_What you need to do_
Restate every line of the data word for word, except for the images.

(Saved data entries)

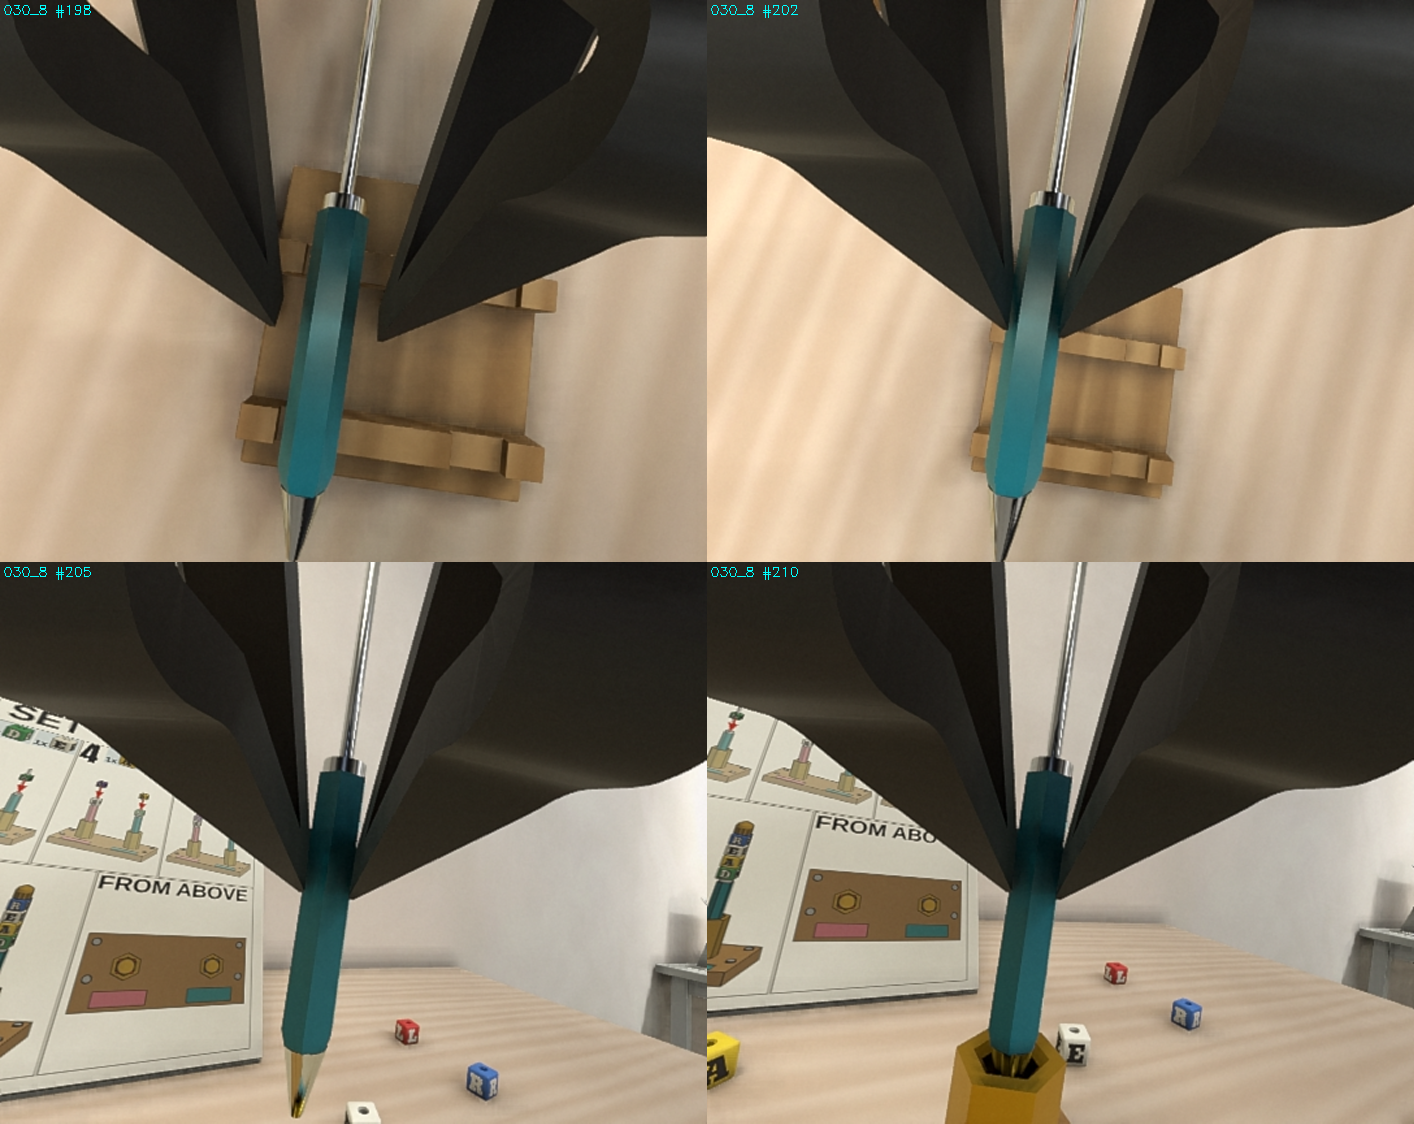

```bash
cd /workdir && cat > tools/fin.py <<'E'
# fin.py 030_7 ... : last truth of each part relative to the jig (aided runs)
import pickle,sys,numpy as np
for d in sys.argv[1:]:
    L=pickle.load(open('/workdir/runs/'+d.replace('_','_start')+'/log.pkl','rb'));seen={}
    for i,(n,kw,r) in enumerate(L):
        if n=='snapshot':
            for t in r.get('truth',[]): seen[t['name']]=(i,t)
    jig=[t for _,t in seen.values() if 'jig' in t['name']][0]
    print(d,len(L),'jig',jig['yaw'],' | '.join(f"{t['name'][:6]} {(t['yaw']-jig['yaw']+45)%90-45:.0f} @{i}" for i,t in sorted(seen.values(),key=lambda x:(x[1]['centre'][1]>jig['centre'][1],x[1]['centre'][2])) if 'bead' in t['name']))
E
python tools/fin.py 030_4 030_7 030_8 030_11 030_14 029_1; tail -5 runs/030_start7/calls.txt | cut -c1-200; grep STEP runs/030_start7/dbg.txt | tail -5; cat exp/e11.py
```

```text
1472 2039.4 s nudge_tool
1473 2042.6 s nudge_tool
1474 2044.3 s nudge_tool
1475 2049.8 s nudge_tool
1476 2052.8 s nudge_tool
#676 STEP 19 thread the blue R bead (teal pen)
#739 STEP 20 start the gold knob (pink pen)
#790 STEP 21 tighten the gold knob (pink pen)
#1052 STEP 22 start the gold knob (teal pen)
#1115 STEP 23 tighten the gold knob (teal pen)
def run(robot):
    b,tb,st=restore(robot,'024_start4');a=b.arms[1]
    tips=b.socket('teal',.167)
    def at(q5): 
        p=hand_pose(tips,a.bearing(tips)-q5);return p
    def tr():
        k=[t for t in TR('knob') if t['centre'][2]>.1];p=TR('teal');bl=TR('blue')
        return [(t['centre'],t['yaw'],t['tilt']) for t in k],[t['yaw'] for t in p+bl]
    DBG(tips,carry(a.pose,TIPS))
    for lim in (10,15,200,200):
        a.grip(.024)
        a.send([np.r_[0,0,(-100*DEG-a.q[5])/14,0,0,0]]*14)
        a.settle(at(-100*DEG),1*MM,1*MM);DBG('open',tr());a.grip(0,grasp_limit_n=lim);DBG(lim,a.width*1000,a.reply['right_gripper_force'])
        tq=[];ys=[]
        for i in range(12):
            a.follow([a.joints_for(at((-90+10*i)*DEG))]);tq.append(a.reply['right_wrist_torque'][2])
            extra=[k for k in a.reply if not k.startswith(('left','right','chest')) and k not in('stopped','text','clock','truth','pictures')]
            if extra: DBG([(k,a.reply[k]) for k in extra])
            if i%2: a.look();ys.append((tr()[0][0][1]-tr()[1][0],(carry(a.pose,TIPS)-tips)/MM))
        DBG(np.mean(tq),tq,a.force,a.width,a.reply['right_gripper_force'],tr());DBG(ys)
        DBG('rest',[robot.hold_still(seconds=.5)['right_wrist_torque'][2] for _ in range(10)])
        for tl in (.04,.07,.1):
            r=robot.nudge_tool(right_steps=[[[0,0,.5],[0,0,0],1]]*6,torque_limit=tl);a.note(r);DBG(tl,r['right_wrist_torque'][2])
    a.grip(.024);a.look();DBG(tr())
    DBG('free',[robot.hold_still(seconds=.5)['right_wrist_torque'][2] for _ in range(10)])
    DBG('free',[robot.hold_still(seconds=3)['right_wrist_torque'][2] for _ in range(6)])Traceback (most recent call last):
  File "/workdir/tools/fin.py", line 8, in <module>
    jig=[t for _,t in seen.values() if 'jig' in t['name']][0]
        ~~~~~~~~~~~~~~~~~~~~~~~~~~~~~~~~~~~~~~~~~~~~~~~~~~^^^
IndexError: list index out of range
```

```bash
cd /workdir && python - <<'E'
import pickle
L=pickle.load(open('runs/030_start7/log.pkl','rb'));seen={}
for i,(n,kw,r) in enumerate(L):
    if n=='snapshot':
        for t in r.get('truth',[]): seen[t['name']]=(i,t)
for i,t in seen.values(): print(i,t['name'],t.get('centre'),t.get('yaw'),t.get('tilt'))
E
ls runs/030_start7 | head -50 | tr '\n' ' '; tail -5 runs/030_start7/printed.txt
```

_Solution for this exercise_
```bash
cd /workdir && cat > tools/fin.py <<'E'
# fin.py 030_7 ... : last truth of each part relative to the jig (aided runs)
import pickle,sys,numpy as np
for d in sys.argv[1:]:
    L=pickle.load(open('/workdir/runs/'+d.replace('_','_start')+'/log.pkl','rb'));seen={}
    for i,(n,kw,r) in enumerate(L):
        if n=='snapshot':
            for t in r.get('truth',[]): seen[t['name']]=(i,t)
    jig=[t for _,t in seen.values() if 'jig' in t['name']][0]
    print(d,len(L),'jig',jig['yaw'],' | '.join(f"{t['name'][:6]} {(t['yaw']-jig['yaw']+45)%90-45:.0f} @{i}" for i,t in sorted(seen.values(),key=lambda x:(x[1]['centre'][1]>jig['centre'][1],x[1]['centre'][2])) if 'bead' in t['name']))
E
python tools/fin.py 030_4 030_7 030_8 030_11 030_14 029_1; tail -5 runs/030_start7/calls.txt | cut -c1-200; grep STEP runs/030_start7/dbg.txt | tail -5; cat exp/e11.py
```

```text
1472 2039.4 s nudge_tool
1473 2042.6 s nudge_tool
1474 2044.3 s nudge_tool
1475 2049.8 s nudge_tool
1476 2052.8 s nudge_tool
#676 STEP 19 thread the blue R bead (teal pen)
#739 STEP 20 start the gold knob (pink pen)
#790 STEP 21 tighten the gold knob (pink pen)
#1052 STEP 22 start the gold knob (teal pen)
#1115 STEP 23 tighten the gold knob (teal pen)
def run(robot):
    b,tb,st=restore(robot,'024_start4');a=b.arms[1]
    tips=b.socket('teal',.167)
    def at(q5): 
        p=hand_pose(tips,a.bearing(tips)-q5);return p
    def tr():
        k=[t for t in TR('knob') if t['centre'][2]>.1];p=TR('teal');bl=TR('blue')
        return [(t['centre'],t['yaw'],t['tilt']) for t in k],[t['yaw'] for t in p+bl]
    DBG(tips,carry(a.pose,TIPS))
    for lim in (10,15,200,200):
        a.grip(.024)
        a.send([np.r_[0,0,(-100*DEG-a.q[5])/14,0,0,0]]*14)
        a.settle(at(-100*DEG),1*MM,1*MM);DBG('open',tr());a.grip(0,grasp_limit_n=lim);DBG(lim,a.width*1000,a.reply['right_gripper_force'])
        tq=[];ys=[]
        for i in range(12):
            a.follow([a.joints_for(at((-90+10*i)*DEG))]);tq.append(a.reply['right_wrist_torque'][2])
            extra=[k for k in a.reply if not k.startswith(('left','right','chest')) and k not in('stopped','text','clock','truth','pictures')]
            if extra: DBG([(k,a.reply[k]) for k in extra])
            if i%2: a.look();ys.append((tr()[0][0][1]-tr()[1][0],(carry(a.pose,TIPS)-tips)/MM))
        DBG(np.mean(tq),tq,a.force,a.width,a.reply['right_gripper_force'],tr());DBG(ys)
        DBG('rest',[robot.hold_still(seconds=.5)['right_wrist_torque'][2] for _ in range(10)])
        for tl in (.04,.07,.1):
            r=robot.nudge_tool(right_steps=[[[0,0,.5],[0,0,0],1]]*6,torque_limit=tl);a.note(r);DBG(tl,r['right_wrist_torque'][2])
    a.grip(.024);a.look();DBG(tr())
    DBG('free',[robot.hold_still(seconds=.5)['right_wrist_torque'][2] for _ in range(10)])
    DBG('free',[robot.hold_still(seconds=3)['right_wrist_torque'][2] for _ in range(6)])Traceback (most recent call last):
  File "/workdir/tools/fin.py", line 8, in <module>
    jig=[t for _,t in seen.values() if 'jig' in t['name']][0]
        ~~~~~~~~~~~~~~~~~~~~~~~~~~~~~~~~~~~~~~~~~~~~~~~~~~^^^
IndexError: list index out of range
```

```bash
cd /workdir && python - <<'E'
import pickle
L=pickle.load(open('runs/030_start7/log.pkl','rb'));seen={}
for i,(n,kw,r) in enumerate(L):
    if n=='snapshot':
        for t in r.get('truth',[]): seen[t['name']]=(i,t)
for i,t in seen.values(): print(i,t['name'],t.get('centre'),t.get('yaw'),t.get('tilt'))
E
ls runs/030_start7 | head -50 | tr '\n' ' '; tail -5 runs/030_start7/printed.txt
```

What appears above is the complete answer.